First of all, I got to apologize to you because I should have brought this thing up to you much sooner. The person is going to go, Okay, what is it? Well, one of the things I’ve noticed is quite frequently, you make these out of left field comments on one of these calls with clients. I got some examples I could share with you. Sometimes, 10% of the time or so, they’re actually helpful because you’re quite a creative thinker. But there are other times when it takes the conversation, unless I pull it back, it’s a totally different direction in ways that I think are rubbing our clients the wrong way, making it harder for us to make progress on stuff, and also endangering some of the deals.

Okay. Now, notice, I gave point of view. I didn’t quite give data. I gave reasoning. I didn’t give any examples yet. So the data is absent, and I explained why she should care or he should care in this case. Then the next move would just say, Yeah, but what do you think about that, Ron? So that’s the three-step routine. And it’s not aggressive, and it’s meant to be a dialog versus a verdict.

Yes. Which is important. Which is important, as you’re talking, is in those conversations, what I’m picking up on I’m noticing is, is this a dialog? Is it conversation versus accusation and nailing people down?

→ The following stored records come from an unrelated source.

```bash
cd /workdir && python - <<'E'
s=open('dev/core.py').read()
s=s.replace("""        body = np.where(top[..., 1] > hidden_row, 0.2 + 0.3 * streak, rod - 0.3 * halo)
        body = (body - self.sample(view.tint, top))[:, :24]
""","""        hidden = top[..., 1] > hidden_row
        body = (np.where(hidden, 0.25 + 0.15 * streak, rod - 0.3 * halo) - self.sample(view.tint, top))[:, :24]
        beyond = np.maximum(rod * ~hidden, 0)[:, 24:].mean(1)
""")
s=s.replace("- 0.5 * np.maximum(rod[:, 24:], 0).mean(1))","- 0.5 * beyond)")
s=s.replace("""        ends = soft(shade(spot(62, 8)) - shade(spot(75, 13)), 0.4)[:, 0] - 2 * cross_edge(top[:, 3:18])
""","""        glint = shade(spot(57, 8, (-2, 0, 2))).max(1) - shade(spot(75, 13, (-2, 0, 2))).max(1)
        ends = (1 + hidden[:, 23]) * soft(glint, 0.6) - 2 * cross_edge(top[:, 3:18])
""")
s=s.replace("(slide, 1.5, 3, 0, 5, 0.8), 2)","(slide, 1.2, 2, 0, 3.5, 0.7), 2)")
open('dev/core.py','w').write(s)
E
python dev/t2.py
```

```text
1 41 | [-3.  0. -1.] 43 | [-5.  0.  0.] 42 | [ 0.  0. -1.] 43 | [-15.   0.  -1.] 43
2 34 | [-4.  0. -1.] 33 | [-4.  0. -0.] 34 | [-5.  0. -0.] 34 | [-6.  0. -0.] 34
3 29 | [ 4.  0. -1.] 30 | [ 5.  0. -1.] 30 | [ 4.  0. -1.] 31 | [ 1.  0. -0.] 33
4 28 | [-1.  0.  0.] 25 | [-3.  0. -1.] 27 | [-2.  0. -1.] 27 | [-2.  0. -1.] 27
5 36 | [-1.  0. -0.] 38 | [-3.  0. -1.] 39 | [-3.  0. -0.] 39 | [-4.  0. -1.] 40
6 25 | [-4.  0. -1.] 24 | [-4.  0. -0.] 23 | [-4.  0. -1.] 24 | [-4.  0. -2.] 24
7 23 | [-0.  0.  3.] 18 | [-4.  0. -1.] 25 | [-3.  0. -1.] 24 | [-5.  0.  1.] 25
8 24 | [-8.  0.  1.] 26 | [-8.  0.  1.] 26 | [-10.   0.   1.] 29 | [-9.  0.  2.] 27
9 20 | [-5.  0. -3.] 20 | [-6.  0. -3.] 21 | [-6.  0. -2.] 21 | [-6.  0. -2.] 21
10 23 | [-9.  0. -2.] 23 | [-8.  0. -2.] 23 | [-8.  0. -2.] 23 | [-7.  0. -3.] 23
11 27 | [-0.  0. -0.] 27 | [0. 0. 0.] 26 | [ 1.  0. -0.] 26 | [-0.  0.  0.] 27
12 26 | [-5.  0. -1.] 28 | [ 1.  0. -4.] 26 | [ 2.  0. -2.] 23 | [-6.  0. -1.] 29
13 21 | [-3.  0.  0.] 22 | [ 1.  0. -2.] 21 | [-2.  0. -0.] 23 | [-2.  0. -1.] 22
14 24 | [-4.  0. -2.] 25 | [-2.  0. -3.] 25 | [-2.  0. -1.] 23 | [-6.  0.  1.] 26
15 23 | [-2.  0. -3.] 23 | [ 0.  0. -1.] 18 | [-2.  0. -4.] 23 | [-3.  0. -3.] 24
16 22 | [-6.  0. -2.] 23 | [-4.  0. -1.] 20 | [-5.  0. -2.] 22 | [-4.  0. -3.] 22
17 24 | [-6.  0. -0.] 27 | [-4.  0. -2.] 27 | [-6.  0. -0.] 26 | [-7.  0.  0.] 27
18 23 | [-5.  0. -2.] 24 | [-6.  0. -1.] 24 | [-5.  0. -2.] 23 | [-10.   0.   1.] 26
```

That’s great. Conversation, not accusation. That’s great, Ron.

And I think that’s important. It’s what I’m hearing from you. I love the process because oftentimes when you want to have candid conversations, you come across very accusatory. But what you said is, I noticed this versus you’re doing this, which is a total different thing. This is what I’m seeing. Tell me what’s happening. Let them explain the gap for us. So if you’re listening and you’re watching, be very Be careful of having accusations because people will defend it, even if they’re wrong. Some people will defend their bad behavior or what’s wrong because it’s a part of their character. But when you say, Hey, I noticed this, what’s happening? What’s happening in real-time as I’m watching it unfold? So notice things that’s happening. Have a dialog or conversation versus accusation.